Jika dua tahun belakangan kampung halaman sepi pemudik pada April – Mei 2022 desa, kampung, kecamatan, dan kabupaten akan dibanjiri pemudik dari kota-kota besar. Sudah dua tahun mereka tidak bertemu orang tua dan keluarga. Kerinduan bertemu keluarga dan ingin menjadi manusia suci atau fitri tidak bisa terbendung sehingga mudik ke kampung halamannya.

Aplikasi teknologi digital meski l rupanya tidak bisa mencegah orang hanya bertemu dan berbicara di telepon, panggilan video dan zoom.

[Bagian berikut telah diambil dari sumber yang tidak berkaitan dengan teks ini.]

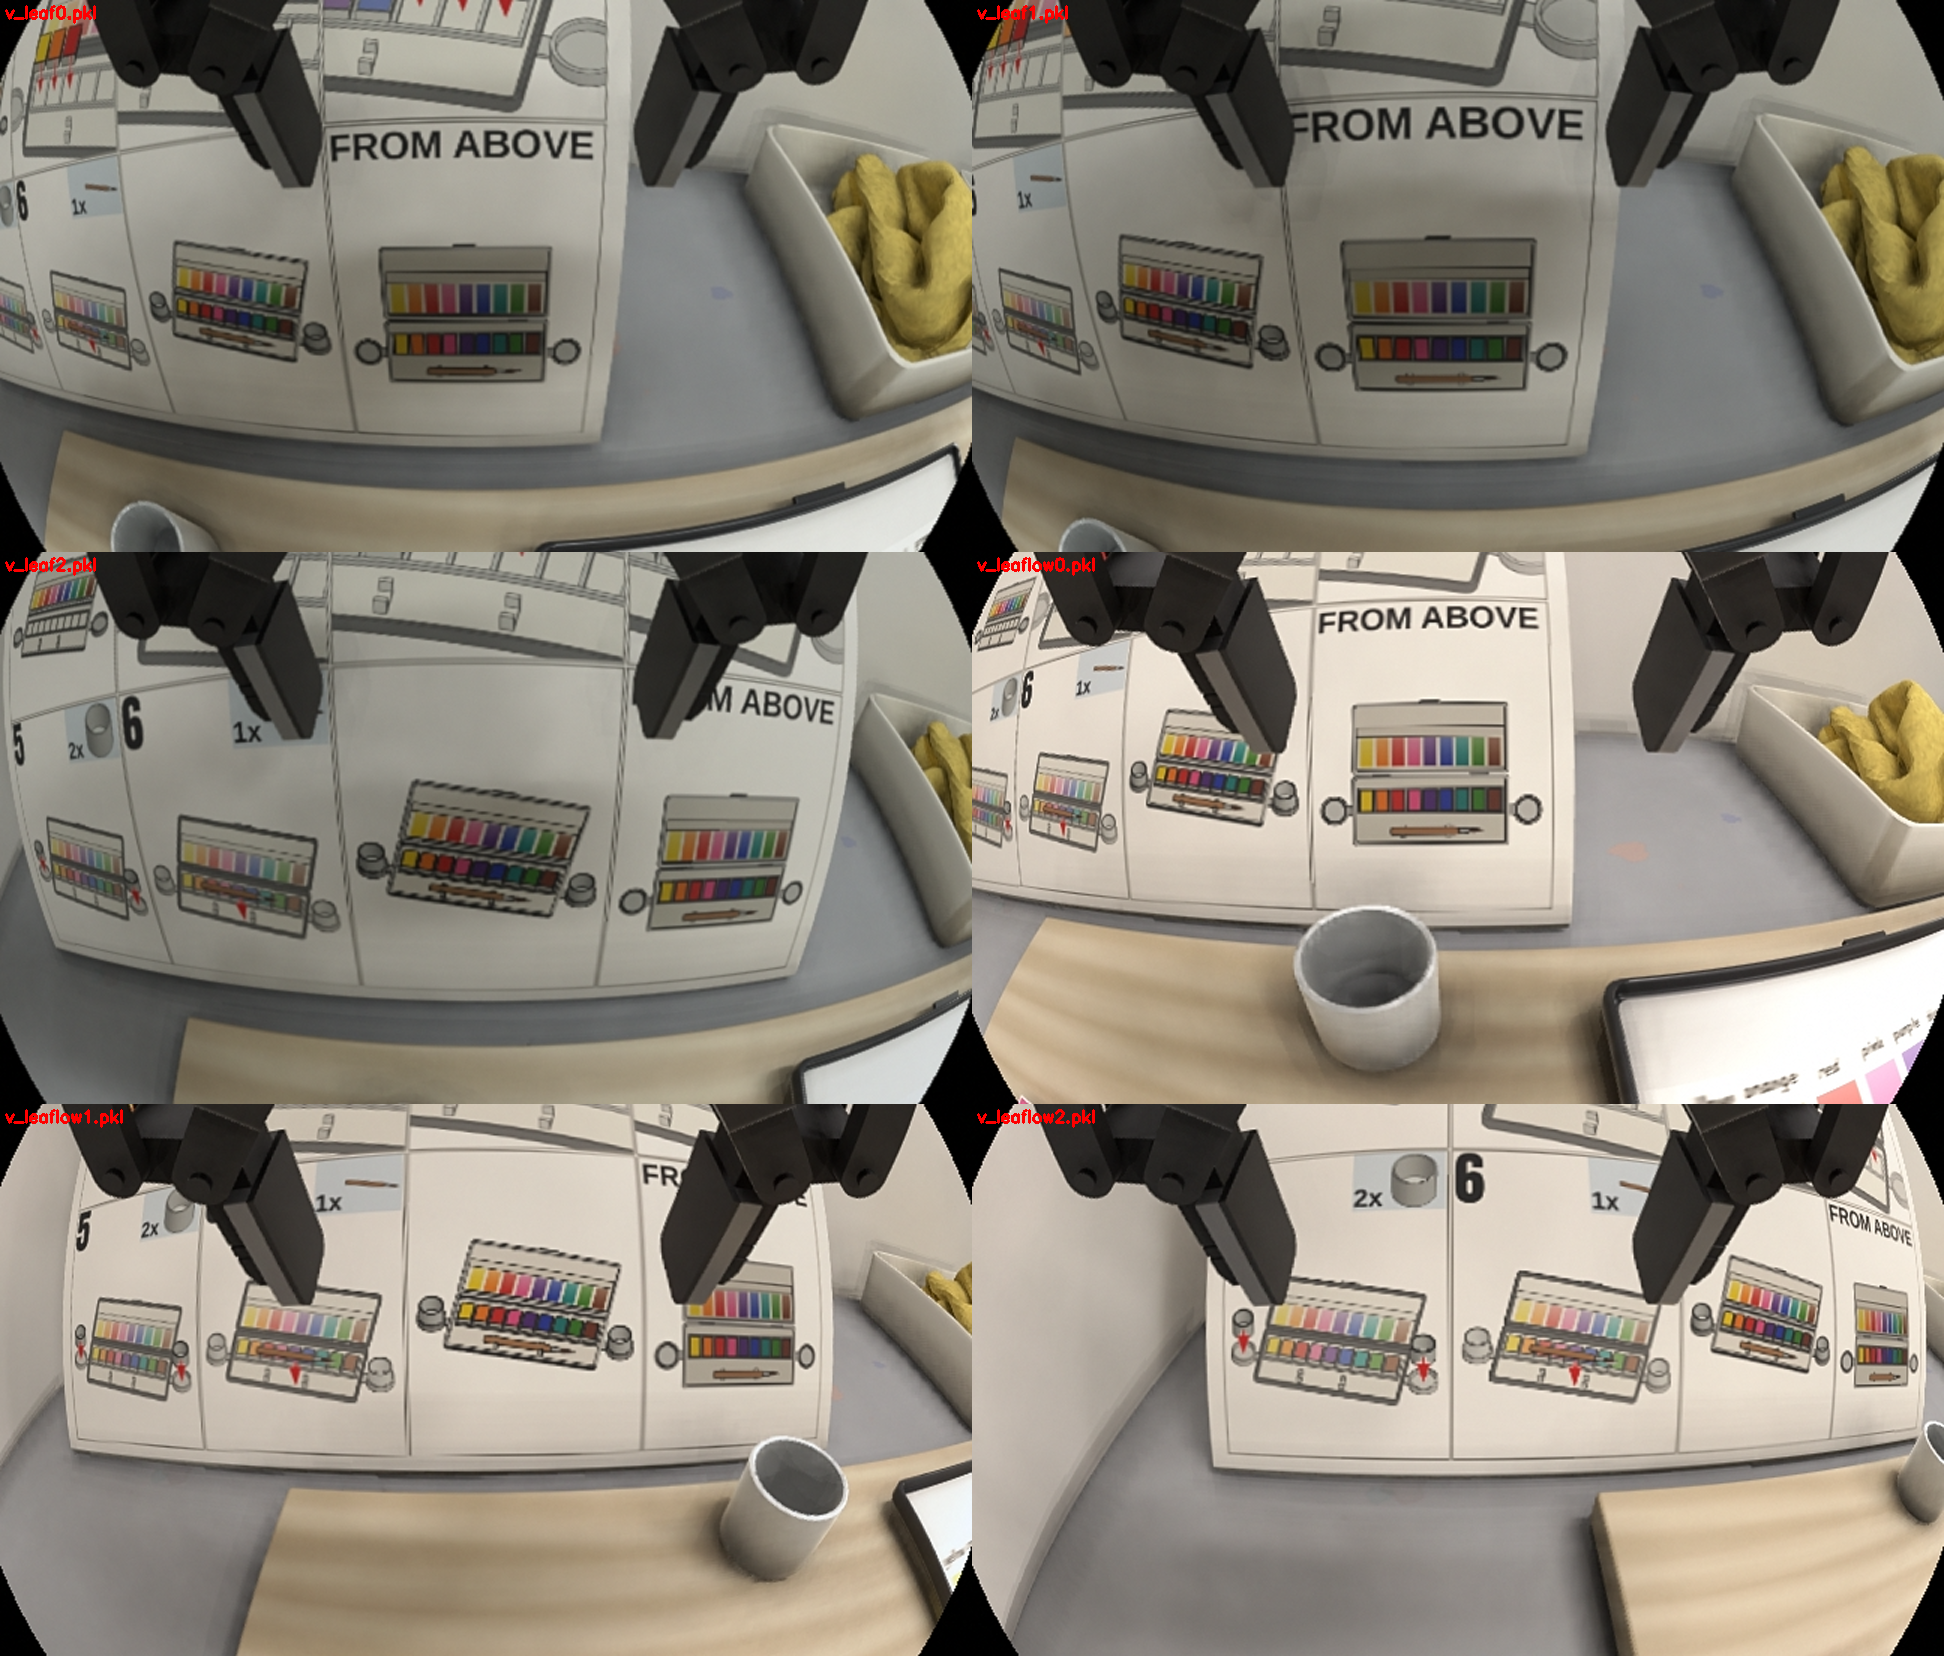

Tradisi tatap muka, bertemu dan berkumpul dengan kerabat dan sanak saudara untuk memerkuat ikatan batin yang merupakan ciri masyarakat agraris atau meminjam bahasanya sosiolog Ferdinand Tonnies sebagai gemeinschaft tak hilang digempur golobalisasi dan digitalisasi teknologi ke perdesaan dan perkampungan.

Pemudik ingin pulang ke tanah lahirnya untuk mempertautkan dan merekatkan kembali katan batin, ikatan emosi dan ikatan kekerabatan kembali emosi dan kekerabatannya di tempat asal usul kelahirannya.

Mudik bersama pandemi global tidak terhindarkan walaupun terjadi penurunan penularan. Pemudik mengerti jika ingin terhindar dari serangan virus mematikan saat bertemu sanak saudara di kampung tetap memakai masker dan selalu cuci tangan agar tubuhnya bersih agari Covid-19 menjauh dari tubuhnya.

Semoga pemudik bersama pandemi global setelah usai libur bersama Idul Fitri tidak menyebabkan kenaikan penularan Covid 19 sewaktu pulang ke daerah rantau tempat pemudik menenggelamkan waktunya untuk meneruskan survivalias hidup.

Penulis adalah Guru Besar Sejarah Fakultas Ilmu Budaya Universitas Sumatera Utara.